Every once in a while, I could hear some rustling in the forest. I was a little excited by the prospect of seeing a bear or a big cat, but I knew the chances were slim. I did see plenty of blackberries and huckleberries, though. And I saw some gigantic acorns, too — the kind that’d probably make good traditional Yurok bread, mush, and soup.
After a few hours in the woods, I finally found the falls. (The wrong turn had been less than 100 yards from the trailhead.) When I got there, it was well-worth the convoluted journey. The spot was amazing. There were more ferns, more magnificent trees, more mystical fog creeping through the forest, and plenty of the delicate white trillium flowers for which the falls are named (and which you must not pick lest you kill the plant).

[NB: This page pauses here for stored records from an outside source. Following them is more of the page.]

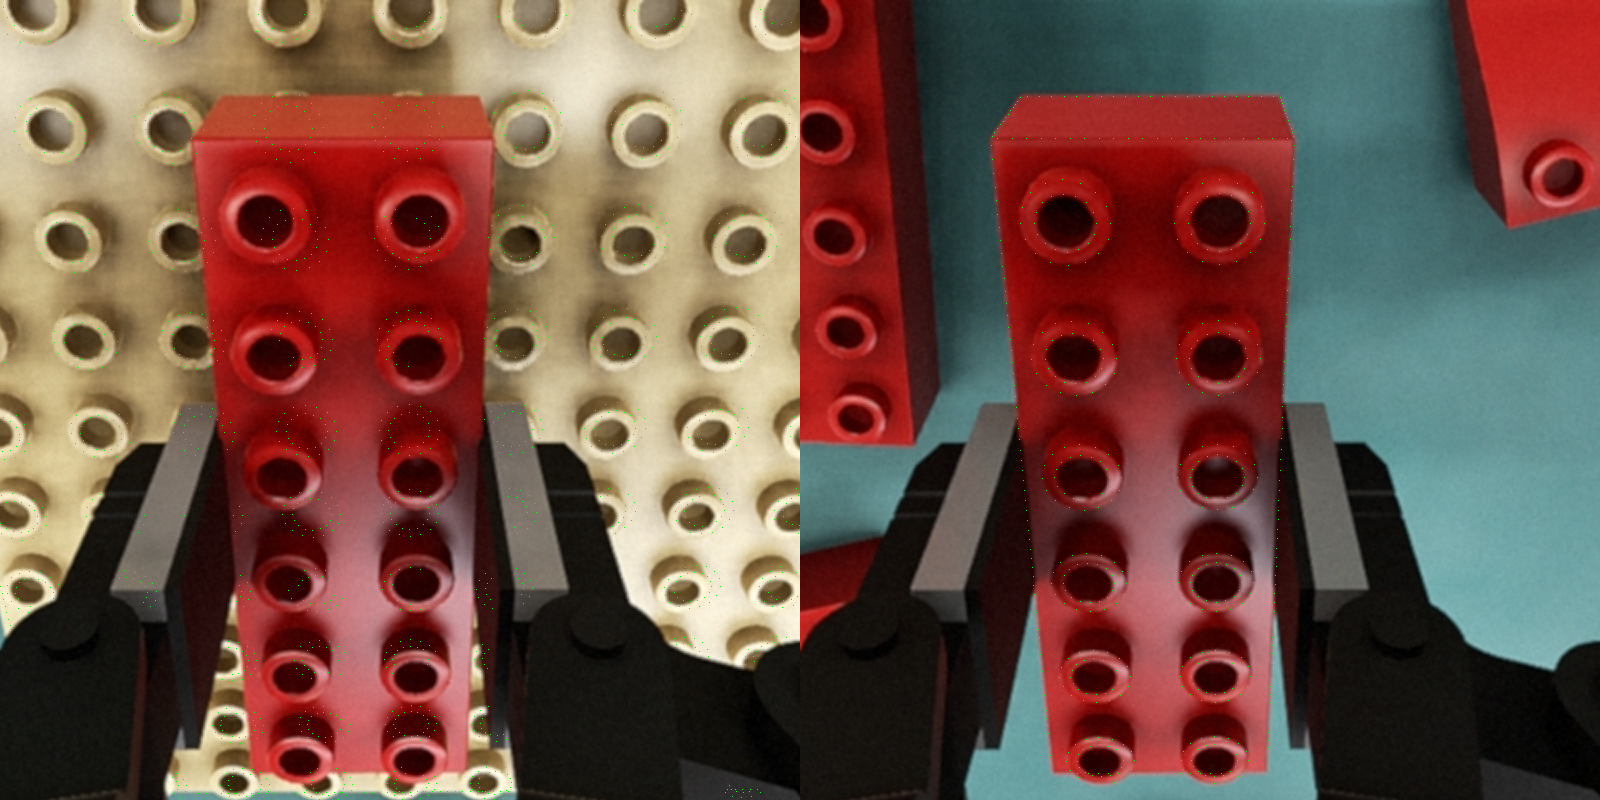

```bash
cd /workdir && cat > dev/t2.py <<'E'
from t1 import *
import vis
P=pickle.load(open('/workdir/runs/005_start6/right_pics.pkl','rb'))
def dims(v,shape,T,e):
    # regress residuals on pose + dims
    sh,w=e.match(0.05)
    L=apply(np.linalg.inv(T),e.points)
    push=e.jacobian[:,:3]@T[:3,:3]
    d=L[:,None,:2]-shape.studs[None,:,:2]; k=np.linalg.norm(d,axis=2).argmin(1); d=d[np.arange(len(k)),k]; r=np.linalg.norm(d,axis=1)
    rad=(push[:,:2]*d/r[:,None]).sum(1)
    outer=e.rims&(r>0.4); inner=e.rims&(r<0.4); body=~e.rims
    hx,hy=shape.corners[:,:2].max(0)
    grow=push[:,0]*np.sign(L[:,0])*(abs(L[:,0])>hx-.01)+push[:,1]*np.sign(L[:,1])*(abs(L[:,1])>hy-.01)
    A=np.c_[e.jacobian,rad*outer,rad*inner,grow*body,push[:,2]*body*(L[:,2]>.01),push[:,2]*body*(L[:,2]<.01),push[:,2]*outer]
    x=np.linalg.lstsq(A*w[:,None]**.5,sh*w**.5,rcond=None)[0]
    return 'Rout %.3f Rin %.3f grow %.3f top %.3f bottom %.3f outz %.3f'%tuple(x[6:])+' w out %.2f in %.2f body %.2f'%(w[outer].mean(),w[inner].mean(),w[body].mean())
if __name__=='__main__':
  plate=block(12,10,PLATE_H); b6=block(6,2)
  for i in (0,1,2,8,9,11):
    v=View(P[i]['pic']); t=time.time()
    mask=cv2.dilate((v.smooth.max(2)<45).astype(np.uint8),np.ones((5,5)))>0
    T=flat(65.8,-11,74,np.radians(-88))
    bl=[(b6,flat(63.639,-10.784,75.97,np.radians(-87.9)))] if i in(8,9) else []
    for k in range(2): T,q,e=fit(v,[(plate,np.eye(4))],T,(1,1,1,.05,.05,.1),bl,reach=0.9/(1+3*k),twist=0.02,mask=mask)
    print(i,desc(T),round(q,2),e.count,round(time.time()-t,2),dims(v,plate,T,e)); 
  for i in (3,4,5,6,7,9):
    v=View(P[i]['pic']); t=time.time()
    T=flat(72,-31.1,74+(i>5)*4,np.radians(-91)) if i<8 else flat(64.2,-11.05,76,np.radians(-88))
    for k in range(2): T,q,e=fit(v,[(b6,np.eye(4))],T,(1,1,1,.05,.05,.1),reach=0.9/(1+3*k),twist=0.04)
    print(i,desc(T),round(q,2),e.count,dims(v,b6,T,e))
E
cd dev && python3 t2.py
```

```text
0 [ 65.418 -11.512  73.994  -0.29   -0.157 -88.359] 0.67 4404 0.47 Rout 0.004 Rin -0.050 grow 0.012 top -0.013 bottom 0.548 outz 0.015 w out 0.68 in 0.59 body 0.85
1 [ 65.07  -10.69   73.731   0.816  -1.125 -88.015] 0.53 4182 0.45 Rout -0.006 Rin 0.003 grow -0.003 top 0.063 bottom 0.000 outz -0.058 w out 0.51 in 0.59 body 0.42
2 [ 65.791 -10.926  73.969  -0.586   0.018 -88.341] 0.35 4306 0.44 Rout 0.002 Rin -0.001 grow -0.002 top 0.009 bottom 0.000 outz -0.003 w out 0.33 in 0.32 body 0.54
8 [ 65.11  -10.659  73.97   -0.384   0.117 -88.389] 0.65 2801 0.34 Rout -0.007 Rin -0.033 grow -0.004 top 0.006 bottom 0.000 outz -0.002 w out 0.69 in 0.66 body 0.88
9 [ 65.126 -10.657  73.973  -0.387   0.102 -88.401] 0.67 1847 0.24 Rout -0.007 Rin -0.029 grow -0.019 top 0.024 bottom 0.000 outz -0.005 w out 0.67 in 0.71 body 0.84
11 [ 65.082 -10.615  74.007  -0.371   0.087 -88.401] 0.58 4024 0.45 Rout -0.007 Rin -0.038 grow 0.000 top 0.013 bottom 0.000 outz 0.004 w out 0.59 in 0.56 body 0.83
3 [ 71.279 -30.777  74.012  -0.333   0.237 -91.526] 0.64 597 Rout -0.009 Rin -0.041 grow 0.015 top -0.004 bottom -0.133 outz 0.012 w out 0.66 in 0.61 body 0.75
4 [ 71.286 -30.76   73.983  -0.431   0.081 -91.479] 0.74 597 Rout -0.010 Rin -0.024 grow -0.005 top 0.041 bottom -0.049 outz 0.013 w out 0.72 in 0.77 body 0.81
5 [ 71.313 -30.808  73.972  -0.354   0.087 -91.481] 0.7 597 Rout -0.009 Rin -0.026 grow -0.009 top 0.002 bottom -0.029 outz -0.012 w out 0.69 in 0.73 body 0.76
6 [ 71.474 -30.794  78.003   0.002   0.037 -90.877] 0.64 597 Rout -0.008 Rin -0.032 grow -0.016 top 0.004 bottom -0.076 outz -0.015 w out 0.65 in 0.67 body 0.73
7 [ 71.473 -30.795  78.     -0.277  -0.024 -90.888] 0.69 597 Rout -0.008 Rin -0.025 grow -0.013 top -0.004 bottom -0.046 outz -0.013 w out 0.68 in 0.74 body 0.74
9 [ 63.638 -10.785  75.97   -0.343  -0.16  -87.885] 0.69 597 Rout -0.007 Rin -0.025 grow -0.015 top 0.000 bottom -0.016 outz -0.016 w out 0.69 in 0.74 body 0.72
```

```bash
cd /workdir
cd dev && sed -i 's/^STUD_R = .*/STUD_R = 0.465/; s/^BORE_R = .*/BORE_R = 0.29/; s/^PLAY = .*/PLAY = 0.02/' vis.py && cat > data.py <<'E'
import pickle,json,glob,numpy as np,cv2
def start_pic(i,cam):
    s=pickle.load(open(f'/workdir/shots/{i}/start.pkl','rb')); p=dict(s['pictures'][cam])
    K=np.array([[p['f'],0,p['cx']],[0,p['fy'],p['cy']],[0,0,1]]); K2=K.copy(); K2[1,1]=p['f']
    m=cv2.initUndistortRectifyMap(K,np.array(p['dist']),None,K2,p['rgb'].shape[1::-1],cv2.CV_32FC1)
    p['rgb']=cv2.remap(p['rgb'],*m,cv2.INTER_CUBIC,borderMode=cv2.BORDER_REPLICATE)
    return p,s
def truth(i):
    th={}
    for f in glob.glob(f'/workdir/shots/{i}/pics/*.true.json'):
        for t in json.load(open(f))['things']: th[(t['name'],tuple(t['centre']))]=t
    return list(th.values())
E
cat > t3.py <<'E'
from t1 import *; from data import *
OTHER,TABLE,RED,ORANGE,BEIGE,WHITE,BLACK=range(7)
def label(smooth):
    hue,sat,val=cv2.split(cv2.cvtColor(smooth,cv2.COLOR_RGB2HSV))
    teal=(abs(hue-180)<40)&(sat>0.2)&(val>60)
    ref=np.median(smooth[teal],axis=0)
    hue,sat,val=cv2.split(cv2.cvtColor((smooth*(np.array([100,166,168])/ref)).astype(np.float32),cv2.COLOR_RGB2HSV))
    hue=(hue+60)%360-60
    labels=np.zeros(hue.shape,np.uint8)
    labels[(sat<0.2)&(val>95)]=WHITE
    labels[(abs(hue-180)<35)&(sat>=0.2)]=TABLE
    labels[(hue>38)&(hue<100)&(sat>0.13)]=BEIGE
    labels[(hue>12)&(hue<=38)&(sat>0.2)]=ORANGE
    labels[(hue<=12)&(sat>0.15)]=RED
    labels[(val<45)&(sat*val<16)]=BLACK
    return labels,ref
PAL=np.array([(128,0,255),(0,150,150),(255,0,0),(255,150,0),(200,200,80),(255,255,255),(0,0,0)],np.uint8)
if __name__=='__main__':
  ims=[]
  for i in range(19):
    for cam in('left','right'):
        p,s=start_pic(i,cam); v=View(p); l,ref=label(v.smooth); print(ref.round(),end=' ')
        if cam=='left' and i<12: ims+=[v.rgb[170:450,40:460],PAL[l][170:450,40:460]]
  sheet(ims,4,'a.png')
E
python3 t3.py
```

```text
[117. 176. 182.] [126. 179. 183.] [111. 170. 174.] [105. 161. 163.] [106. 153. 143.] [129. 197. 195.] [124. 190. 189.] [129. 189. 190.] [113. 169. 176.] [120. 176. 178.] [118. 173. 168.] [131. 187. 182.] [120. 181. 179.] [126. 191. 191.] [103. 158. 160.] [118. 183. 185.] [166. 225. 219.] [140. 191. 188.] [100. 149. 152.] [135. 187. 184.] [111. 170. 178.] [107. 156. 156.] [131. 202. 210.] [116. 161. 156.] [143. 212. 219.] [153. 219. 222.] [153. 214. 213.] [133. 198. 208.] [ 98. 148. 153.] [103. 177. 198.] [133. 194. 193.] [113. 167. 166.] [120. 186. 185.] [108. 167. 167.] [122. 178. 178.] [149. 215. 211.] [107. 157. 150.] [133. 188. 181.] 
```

A bridge takes you right to the falls. It’s not even a very big cascade as far as waterfalls go. But there in the light spray of the tumbling clear water, with ferns and maples and redwoods all around, it struck me that experiences like this are as close to religion as some people will ever come.
I walked around, struck again by the beauty of nature. It’s a soothing and awe-inspiring place. Amid the trees, human life feels brief. You can’t help but think of all the things that have come before you and the things that will be here long after you’re gone. I took photos and video, though neither do the place justice. Then, when I was done, I stood there, still and quiet again. I listened to the sounds of the forest, to the water crashing on the rocks the way it did when these mighty trees were just sticks in the ground. The way it will after the next giant tree falls.
From the July 2015 issue.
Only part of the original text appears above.